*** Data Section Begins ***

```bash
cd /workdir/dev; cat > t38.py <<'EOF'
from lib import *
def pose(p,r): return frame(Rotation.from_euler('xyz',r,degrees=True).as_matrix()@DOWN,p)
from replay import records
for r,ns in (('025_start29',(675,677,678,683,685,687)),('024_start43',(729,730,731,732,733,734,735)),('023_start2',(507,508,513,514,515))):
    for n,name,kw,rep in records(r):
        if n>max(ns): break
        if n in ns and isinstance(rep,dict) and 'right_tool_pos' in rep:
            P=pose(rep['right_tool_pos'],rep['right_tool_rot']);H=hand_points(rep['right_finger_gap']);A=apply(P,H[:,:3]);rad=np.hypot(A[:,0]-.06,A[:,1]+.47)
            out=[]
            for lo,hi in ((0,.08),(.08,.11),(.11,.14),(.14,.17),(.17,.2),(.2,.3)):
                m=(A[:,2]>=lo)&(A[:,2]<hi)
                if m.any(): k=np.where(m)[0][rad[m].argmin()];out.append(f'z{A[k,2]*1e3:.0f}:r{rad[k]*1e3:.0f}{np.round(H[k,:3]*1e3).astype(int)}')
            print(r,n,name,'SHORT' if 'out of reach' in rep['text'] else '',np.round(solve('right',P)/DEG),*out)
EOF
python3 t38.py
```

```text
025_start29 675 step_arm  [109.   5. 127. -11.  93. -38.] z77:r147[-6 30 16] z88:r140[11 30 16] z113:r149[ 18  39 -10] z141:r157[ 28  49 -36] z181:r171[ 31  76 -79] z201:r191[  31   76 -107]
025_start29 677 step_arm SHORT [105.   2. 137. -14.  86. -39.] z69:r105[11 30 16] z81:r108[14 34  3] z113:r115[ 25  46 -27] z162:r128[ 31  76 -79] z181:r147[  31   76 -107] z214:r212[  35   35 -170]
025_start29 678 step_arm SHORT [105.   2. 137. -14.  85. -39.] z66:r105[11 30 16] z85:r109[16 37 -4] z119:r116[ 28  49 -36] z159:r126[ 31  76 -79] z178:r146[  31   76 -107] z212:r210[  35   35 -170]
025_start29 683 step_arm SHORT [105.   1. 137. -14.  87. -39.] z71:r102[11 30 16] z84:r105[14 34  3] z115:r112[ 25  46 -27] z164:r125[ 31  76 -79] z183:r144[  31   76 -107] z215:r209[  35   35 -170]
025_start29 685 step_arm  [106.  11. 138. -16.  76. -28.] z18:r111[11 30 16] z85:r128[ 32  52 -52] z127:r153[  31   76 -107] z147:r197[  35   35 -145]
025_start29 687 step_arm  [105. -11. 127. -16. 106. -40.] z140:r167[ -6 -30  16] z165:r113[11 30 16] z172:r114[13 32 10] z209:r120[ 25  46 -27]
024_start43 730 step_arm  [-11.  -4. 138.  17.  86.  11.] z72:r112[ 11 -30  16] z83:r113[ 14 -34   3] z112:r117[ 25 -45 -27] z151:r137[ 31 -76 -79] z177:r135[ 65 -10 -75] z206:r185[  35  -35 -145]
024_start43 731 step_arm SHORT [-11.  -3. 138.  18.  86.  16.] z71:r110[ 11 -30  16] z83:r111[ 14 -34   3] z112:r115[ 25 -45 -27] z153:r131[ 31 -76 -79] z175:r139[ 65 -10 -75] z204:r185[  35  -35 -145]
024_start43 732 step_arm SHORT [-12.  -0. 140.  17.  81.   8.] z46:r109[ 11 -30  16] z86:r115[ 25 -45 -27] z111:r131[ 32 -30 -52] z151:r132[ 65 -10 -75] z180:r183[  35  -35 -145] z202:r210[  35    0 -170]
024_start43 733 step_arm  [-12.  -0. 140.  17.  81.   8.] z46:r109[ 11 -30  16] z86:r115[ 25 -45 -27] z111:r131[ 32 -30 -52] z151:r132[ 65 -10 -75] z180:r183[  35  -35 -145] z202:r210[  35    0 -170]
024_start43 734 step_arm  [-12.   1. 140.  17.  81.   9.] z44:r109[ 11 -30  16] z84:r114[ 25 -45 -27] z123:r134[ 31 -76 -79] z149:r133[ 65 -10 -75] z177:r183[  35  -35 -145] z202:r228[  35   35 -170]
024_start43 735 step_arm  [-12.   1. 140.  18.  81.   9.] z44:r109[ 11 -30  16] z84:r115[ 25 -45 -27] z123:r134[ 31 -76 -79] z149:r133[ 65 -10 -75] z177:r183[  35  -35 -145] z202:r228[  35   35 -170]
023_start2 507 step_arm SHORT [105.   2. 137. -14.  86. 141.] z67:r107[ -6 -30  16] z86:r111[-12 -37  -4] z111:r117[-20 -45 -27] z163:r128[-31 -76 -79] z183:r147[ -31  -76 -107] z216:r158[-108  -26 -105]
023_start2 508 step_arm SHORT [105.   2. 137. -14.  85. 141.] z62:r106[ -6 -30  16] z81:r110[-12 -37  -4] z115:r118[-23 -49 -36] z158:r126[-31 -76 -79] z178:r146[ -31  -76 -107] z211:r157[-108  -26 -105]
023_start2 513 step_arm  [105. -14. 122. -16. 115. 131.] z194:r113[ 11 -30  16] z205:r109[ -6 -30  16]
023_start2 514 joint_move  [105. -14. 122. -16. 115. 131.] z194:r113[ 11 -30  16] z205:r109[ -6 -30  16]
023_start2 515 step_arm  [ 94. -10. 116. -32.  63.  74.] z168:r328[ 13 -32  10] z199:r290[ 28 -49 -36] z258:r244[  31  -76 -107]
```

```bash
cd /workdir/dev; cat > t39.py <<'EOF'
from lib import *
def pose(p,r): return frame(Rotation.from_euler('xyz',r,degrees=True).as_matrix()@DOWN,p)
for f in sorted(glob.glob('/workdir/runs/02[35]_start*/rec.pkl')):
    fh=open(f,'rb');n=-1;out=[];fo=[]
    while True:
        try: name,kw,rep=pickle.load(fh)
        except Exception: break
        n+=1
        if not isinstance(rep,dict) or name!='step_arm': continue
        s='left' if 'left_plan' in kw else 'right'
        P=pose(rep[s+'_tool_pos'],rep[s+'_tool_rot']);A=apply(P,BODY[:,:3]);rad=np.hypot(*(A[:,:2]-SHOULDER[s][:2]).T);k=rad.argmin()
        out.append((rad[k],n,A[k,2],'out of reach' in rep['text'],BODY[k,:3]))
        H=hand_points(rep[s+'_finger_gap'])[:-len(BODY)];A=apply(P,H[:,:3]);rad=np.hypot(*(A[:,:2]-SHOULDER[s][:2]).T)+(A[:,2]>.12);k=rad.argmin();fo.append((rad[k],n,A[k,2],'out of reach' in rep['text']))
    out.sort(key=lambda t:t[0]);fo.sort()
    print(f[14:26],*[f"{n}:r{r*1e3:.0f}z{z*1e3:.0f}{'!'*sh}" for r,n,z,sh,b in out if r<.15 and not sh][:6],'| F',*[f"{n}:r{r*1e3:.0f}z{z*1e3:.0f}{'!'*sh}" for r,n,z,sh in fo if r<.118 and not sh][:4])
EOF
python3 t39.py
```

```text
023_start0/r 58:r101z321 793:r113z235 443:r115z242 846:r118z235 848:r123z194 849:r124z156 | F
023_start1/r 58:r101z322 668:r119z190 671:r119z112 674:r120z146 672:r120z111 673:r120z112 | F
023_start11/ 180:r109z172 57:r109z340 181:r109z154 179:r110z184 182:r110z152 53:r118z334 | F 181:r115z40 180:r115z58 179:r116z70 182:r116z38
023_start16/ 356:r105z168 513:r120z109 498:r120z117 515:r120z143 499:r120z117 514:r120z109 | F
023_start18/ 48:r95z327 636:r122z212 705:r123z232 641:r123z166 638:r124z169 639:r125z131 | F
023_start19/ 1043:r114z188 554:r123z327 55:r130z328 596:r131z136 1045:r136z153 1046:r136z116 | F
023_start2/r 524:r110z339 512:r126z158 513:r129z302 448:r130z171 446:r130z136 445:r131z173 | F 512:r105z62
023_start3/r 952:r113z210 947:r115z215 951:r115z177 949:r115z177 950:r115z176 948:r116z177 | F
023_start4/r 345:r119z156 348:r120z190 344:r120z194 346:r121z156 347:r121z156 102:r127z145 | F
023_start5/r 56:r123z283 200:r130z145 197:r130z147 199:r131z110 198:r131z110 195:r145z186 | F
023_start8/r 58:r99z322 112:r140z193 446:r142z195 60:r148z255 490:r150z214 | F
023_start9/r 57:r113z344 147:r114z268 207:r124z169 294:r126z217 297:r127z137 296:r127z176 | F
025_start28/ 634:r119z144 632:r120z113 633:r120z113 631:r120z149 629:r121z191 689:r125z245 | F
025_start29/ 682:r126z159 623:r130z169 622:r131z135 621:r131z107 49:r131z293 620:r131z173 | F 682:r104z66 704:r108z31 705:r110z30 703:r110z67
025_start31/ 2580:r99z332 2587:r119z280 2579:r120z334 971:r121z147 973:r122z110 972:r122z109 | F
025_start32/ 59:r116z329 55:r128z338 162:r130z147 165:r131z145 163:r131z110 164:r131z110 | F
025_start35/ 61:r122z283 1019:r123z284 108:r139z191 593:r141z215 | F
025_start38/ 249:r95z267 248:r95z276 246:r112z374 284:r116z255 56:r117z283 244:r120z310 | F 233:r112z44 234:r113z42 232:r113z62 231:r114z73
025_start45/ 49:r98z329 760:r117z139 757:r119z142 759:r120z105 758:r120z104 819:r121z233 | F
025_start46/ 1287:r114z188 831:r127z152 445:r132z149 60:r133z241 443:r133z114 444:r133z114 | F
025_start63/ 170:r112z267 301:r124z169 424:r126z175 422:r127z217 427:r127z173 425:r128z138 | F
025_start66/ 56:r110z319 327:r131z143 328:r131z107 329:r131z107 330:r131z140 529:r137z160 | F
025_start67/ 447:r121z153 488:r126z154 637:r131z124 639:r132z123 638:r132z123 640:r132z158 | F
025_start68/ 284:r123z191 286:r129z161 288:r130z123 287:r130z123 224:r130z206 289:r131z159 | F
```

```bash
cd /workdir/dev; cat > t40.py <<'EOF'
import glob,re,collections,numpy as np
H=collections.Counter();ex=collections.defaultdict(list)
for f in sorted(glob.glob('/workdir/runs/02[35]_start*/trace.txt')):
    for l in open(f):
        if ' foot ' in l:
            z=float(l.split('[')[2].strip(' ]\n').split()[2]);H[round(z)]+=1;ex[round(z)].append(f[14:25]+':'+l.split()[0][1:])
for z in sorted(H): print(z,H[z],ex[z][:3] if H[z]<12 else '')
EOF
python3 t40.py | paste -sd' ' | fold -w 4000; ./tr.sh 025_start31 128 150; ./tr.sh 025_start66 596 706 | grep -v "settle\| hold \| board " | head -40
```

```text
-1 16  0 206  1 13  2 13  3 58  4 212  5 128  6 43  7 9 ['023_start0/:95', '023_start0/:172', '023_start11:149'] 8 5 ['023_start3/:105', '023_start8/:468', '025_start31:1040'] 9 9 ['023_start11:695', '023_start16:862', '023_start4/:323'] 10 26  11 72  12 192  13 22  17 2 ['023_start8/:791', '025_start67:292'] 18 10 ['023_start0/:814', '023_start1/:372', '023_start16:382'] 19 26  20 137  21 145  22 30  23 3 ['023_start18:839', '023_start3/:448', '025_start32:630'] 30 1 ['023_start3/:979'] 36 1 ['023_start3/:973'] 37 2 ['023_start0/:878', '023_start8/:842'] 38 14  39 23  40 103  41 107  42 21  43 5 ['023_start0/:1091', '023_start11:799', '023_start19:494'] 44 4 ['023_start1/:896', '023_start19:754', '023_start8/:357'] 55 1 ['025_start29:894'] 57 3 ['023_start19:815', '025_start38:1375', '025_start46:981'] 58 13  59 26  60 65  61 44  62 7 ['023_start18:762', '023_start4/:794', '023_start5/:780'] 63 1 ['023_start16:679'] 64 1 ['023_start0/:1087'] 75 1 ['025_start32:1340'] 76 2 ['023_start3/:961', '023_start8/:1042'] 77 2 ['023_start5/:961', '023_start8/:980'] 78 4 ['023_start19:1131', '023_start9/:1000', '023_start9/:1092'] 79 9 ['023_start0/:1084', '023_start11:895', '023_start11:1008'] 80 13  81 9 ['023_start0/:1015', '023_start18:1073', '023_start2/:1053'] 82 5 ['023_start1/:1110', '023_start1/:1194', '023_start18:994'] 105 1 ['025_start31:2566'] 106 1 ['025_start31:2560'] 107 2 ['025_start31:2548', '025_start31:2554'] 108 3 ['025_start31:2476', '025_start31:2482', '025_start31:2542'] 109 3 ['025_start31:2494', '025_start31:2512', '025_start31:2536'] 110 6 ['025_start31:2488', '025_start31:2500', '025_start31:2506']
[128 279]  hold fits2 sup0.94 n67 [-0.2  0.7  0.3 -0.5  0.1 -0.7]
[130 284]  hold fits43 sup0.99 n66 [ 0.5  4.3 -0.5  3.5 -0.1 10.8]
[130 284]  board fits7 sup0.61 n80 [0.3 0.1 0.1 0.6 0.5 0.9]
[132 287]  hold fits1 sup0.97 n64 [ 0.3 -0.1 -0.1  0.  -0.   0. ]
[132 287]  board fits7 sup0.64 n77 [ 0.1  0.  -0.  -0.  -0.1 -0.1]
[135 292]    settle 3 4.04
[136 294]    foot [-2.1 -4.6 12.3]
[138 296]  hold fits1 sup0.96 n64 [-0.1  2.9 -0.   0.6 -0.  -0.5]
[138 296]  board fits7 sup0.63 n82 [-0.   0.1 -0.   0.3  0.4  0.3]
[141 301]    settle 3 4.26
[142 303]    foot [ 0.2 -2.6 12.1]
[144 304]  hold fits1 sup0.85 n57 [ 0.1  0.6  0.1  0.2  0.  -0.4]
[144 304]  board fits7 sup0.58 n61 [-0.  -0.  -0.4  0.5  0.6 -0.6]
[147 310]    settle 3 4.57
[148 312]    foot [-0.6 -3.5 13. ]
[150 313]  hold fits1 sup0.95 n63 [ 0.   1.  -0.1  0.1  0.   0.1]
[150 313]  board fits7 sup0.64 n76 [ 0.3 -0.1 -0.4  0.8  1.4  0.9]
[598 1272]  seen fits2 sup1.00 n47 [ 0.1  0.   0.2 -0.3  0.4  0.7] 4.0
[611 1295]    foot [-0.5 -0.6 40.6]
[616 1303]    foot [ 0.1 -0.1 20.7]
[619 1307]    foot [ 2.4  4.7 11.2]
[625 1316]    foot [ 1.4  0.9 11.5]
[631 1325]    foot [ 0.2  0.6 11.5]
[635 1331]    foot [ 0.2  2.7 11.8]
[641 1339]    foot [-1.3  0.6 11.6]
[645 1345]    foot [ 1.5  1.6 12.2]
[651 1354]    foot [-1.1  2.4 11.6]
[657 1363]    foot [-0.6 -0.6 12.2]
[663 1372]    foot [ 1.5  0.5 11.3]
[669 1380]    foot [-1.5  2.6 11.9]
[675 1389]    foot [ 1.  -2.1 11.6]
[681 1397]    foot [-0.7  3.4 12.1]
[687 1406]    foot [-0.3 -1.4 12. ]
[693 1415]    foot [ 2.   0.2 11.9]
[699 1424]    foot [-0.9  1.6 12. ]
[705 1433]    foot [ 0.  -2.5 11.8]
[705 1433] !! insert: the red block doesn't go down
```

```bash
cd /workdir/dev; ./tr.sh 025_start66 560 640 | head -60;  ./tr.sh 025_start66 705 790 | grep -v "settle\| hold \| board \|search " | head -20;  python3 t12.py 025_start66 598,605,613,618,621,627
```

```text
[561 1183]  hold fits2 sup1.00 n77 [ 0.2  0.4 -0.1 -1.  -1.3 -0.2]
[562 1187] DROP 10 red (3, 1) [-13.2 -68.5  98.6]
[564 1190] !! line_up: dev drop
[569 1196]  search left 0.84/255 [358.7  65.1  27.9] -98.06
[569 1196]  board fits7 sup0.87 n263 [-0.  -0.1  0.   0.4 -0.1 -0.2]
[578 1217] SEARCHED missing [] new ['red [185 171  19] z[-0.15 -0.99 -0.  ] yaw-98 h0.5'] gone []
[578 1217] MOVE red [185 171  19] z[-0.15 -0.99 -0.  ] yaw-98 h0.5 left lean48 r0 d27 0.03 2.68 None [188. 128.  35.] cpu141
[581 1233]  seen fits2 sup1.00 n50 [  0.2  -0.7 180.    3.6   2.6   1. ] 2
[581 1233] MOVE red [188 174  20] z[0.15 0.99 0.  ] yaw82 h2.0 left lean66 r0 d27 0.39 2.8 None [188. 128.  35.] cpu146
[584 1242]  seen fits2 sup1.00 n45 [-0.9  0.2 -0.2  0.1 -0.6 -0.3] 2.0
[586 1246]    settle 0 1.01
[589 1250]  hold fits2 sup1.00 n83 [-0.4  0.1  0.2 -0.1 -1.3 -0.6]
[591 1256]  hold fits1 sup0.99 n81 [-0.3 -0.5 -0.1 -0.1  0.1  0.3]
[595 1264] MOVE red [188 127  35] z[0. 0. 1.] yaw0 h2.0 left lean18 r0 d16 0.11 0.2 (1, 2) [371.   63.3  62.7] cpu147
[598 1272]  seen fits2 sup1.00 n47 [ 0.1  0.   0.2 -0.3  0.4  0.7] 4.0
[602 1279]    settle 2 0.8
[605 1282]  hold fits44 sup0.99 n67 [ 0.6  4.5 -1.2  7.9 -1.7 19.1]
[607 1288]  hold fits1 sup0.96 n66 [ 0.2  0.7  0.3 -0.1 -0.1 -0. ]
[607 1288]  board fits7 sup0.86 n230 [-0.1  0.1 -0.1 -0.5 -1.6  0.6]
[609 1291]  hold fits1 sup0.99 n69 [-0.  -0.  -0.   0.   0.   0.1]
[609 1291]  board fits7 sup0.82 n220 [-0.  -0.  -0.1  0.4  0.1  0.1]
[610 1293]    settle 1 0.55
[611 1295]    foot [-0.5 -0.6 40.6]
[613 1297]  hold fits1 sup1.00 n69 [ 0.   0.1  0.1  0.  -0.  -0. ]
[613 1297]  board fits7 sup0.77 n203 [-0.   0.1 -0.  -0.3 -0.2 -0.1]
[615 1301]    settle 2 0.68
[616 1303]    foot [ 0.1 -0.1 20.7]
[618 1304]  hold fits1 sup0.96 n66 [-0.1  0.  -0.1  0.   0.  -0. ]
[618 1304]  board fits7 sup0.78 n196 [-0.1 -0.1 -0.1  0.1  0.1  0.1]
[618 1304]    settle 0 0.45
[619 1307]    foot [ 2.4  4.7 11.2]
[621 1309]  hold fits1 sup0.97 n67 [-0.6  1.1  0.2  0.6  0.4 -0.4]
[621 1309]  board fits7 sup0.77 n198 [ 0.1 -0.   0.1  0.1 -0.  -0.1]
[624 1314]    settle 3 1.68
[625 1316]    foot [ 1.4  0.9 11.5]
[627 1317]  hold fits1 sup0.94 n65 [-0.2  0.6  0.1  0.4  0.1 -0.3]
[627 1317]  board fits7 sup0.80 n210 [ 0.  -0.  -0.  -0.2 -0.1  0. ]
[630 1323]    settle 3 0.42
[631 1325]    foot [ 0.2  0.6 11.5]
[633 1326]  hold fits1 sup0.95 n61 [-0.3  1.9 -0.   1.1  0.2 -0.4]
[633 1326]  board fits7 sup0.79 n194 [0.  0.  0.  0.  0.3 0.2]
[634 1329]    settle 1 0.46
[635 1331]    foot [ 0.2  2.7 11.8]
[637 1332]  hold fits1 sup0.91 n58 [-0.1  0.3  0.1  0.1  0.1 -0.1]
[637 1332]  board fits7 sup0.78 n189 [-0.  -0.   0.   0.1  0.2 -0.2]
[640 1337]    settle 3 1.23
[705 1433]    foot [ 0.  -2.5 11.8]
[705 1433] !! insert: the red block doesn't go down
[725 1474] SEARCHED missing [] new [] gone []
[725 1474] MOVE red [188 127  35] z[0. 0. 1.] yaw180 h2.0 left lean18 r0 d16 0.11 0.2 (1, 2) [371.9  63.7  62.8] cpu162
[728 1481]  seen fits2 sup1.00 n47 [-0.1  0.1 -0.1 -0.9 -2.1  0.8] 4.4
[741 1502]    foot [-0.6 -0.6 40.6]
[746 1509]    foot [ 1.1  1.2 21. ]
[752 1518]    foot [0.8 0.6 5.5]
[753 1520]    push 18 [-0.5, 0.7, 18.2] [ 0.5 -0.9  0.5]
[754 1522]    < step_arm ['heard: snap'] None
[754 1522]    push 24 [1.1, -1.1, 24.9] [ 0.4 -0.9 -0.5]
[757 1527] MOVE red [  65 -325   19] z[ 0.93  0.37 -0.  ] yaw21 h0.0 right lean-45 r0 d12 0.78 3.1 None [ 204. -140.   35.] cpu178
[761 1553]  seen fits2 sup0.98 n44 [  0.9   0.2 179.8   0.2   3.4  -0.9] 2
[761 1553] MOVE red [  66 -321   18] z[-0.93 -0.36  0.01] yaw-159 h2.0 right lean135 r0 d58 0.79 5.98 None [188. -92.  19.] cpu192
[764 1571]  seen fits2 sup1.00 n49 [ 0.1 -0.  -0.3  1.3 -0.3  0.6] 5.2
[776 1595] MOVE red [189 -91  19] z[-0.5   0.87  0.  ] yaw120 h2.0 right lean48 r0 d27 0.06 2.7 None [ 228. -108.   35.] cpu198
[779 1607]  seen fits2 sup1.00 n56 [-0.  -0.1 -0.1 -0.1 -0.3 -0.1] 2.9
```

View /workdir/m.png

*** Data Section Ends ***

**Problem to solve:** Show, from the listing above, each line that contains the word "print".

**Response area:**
            print(r,n,name,'SHORT' if 'out of reach' in rep['text'] else '',np.round(solve('right',P)/DEG),*out)
    print(f[14:26],*[f"{n}:r{r*1e3:.0f}z{z*1e3:.0f}{'!'*sh}" for r,n,z,sh,b in out if r<.15 and not sh][:6],'| F',*[f"{n}:r{r*1e3:.0f}z{z*1e3:.0f}{'!'*sh}" for r,n,z,sh in fo if r<.118 and not sh][:4])
for z in sorted(H): print(z,H[z],ex[z][:3] if H[z]<12 else '')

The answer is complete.